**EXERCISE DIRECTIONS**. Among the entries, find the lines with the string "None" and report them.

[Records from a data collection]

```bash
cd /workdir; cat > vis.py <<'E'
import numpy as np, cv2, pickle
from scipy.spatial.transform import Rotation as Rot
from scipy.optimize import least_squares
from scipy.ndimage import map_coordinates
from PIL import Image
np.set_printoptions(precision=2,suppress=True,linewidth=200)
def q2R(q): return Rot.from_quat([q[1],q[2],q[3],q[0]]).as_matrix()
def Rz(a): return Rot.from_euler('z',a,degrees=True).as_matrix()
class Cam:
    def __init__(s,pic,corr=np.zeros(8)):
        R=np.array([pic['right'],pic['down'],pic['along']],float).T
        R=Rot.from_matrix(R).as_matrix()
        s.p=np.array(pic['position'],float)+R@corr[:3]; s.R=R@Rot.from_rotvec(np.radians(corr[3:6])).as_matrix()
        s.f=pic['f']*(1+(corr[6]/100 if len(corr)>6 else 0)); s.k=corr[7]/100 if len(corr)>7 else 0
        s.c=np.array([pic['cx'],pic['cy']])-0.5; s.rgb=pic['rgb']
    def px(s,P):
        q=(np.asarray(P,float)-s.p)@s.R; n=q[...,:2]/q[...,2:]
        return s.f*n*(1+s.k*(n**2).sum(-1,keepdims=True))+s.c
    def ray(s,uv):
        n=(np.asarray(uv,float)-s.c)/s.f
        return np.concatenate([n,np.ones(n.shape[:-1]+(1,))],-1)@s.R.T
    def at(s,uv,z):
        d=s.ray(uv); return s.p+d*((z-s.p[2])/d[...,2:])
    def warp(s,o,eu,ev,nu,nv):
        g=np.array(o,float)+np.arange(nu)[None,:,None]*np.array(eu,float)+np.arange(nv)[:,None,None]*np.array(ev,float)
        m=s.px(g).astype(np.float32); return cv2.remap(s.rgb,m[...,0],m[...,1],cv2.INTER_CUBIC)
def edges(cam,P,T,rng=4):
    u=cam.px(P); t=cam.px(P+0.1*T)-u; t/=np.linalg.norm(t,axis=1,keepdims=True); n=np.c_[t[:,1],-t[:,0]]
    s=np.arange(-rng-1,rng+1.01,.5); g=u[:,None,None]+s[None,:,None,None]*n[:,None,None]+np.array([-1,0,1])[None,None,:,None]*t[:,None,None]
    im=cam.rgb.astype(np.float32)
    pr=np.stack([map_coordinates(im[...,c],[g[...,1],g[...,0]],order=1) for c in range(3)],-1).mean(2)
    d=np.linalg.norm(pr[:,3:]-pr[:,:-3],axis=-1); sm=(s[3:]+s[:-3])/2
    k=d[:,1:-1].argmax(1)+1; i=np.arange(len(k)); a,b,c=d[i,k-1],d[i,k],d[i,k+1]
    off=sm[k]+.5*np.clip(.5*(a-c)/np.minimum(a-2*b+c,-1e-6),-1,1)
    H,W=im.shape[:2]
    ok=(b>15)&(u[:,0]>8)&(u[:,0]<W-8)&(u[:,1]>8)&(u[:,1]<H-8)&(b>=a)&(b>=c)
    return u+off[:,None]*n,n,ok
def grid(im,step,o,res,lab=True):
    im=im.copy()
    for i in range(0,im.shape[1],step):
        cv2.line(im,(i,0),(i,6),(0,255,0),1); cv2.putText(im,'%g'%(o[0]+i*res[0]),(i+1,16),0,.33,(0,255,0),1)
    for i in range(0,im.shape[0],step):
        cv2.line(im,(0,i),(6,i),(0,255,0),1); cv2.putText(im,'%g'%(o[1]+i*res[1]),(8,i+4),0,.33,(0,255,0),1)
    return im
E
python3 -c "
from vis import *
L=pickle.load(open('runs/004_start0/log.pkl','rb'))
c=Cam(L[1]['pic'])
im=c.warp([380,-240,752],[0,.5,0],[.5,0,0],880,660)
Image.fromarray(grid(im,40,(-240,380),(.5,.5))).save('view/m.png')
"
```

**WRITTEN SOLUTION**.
        g=np.array(o,float)+np.arange(nu)[None,:,None]*np.array(eu,float)+np.arange(nv)[:,None,None]*np.array(ev,float)
    s=np.arange(-rng-1,rng+1.01,.5); g=u[:,None,None]+s[None,:,None,None]*n[:,None,None]+np.array([-1,0,1])[None,None,:,None]*t[:,None,None]
    return u+off[:,None]*n,n,ok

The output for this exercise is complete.